During COVID-19, this visibility proved invaluable. We deployed AIVA for major carriers in Nigeria and South Africa, allowing them to operate efficiently when site access was restricted. In Madagascar, during recent unrest, remote access again ensured teams could manage sites safely without being physically present.
What is the ultimate answer to an effective monitoring and analytics strategy for data centre operators?
Most data centres have on-site teams, but remote monitoring brings essential oversight and coordination, especially across shifts and multiple facilities.
The key to an effective monitoring and analytics strategy is precision, depth, and real-time responsiveness. It’s not enough to receive a generic “aircon fault” alarm; you need granular insight into whether it’s a dirty filter or an impending system failure.
Some vendors charge per monitoring point, which quickly becomes expensive in Africa. Instead, operators need deep, high-resolution monitoring that provides actionable data without excessive licensing costs.
Equally important is the partnership behind the system.
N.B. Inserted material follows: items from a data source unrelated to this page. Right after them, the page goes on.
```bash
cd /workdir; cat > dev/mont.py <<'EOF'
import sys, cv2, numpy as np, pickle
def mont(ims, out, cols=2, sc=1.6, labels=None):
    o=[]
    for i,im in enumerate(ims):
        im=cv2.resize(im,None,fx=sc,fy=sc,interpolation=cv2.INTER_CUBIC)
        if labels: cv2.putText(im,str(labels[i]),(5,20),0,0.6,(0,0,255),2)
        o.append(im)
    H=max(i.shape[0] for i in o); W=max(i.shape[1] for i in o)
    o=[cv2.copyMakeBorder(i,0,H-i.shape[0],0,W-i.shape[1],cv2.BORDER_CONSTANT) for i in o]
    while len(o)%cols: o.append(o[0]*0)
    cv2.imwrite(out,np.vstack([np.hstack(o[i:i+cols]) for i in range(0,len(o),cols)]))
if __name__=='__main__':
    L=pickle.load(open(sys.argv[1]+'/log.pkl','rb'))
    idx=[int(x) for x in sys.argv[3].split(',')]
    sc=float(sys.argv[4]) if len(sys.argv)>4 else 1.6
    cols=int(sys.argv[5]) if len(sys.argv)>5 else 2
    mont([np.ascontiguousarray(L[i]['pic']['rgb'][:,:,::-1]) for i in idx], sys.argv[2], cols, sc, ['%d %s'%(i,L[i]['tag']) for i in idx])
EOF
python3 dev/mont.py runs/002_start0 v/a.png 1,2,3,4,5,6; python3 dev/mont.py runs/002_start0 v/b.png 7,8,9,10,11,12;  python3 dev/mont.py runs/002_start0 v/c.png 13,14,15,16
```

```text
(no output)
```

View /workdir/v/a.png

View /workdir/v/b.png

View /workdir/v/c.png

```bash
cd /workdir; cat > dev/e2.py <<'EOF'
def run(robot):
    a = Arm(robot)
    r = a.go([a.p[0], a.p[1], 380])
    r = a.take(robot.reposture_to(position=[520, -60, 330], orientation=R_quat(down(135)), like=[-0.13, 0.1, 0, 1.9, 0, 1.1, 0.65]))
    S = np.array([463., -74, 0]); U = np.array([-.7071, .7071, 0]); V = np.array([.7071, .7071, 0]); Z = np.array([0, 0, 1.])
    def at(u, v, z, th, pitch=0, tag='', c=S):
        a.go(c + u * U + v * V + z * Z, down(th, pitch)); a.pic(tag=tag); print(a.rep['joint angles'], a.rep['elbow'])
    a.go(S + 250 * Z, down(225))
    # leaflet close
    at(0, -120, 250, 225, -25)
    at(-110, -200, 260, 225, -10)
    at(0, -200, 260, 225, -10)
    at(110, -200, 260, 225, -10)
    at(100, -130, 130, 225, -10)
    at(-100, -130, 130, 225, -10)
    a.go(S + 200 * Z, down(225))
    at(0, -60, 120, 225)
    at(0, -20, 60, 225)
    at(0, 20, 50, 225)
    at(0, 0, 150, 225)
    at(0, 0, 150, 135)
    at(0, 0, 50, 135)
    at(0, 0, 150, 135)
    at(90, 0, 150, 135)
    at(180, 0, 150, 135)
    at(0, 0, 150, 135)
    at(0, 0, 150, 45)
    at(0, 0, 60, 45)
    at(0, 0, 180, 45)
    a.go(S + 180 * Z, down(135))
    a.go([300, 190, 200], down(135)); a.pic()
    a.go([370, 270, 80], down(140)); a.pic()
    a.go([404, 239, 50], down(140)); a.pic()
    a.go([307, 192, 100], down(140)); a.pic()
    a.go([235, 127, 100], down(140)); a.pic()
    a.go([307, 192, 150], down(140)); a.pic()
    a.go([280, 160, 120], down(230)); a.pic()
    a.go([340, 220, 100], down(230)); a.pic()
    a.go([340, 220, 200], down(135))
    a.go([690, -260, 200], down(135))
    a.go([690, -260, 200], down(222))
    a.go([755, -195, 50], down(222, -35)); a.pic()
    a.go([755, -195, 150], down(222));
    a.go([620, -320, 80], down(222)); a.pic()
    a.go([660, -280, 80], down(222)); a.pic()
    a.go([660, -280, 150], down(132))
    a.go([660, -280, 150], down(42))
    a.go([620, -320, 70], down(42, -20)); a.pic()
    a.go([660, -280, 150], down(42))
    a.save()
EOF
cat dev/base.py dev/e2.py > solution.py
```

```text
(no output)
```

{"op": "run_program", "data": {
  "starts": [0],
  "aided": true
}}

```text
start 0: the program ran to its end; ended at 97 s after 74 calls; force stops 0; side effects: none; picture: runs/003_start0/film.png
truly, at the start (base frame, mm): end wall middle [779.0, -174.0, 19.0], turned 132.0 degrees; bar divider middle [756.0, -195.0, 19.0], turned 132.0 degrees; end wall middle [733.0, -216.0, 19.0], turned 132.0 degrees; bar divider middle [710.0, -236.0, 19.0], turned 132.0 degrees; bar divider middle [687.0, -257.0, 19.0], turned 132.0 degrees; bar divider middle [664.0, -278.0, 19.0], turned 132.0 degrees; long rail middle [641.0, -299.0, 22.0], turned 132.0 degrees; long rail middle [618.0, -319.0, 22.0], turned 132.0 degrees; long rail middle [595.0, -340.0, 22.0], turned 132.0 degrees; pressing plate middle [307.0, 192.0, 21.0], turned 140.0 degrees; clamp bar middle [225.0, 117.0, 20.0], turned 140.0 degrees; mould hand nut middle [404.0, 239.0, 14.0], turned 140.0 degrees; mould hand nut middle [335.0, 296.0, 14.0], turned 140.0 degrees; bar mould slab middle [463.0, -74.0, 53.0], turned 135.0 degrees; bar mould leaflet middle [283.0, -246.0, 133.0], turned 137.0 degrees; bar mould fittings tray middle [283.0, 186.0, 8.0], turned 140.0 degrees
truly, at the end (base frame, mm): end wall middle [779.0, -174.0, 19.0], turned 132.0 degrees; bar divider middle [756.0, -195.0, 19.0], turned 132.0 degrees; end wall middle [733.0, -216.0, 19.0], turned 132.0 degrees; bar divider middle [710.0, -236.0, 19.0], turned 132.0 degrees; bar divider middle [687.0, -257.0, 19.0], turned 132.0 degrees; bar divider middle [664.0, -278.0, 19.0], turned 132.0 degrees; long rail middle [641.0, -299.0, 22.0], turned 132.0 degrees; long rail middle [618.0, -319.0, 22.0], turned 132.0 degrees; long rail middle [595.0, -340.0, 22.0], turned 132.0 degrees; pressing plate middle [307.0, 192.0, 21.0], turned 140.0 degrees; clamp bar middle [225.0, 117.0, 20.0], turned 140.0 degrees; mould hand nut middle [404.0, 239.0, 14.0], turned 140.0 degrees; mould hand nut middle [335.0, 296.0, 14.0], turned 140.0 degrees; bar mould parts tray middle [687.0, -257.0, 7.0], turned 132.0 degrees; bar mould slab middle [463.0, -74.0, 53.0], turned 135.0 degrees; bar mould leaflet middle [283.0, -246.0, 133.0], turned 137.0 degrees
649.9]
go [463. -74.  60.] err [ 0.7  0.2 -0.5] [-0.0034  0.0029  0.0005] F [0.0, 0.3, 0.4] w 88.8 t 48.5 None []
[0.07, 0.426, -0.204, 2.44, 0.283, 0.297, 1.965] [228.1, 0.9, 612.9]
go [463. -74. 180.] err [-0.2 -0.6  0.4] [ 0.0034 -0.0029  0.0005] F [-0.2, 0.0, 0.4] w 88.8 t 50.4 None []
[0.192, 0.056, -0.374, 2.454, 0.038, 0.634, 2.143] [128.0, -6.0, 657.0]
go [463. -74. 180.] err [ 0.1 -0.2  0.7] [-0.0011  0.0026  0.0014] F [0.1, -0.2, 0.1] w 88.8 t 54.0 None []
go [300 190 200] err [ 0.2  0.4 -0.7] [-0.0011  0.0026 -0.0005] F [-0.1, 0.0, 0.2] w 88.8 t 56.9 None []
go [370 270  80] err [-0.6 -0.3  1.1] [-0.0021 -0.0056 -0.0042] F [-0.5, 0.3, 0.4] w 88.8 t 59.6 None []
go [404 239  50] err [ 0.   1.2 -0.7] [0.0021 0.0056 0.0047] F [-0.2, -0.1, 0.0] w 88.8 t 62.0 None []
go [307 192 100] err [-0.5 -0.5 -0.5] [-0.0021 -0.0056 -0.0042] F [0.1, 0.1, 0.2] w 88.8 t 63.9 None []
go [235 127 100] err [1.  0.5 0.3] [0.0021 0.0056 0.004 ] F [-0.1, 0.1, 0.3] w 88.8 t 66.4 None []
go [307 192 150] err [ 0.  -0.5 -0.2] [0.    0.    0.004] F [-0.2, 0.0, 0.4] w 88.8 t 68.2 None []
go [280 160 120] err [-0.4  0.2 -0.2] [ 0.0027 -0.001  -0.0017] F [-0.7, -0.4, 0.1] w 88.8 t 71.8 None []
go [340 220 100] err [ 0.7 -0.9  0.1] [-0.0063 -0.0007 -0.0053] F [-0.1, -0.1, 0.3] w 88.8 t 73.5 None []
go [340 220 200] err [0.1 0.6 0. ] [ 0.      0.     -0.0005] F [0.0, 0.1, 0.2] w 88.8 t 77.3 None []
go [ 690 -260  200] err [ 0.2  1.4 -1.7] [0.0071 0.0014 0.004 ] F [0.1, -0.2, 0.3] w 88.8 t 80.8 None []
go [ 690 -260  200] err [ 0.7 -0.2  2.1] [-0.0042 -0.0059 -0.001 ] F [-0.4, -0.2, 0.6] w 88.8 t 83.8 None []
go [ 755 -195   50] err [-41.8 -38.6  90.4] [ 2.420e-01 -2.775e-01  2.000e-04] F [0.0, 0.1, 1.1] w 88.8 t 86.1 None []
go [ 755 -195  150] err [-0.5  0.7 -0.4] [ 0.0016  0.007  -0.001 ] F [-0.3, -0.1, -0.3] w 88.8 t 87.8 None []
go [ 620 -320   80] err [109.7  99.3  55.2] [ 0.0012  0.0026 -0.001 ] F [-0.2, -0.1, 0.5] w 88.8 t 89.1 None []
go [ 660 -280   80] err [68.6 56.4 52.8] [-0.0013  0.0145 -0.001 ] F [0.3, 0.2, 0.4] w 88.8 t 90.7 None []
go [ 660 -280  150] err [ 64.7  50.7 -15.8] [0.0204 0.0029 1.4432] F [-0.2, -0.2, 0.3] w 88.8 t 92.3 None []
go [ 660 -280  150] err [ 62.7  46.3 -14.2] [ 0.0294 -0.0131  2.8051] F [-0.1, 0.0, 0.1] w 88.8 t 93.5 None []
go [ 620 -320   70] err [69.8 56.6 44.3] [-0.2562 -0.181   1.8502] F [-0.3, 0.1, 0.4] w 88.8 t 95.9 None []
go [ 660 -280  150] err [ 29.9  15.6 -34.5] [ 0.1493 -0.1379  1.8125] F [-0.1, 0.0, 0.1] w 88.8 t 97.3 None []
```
You need a skilled vendor who can interpret the data and translate it into meaningful insights. There’s no value in a system that only tells you “an alarm is active” without explaining what it means or how to respond.
Finally, because grid fluctuations in Africa happen in milliseconds, not minutes, the system must provide real-time data at high resolution to detect problems early.
So, the “ultimate answer” is a combination of real-time depth, intelligent analysis, and a capable partner with remote visibility at the heart of it all.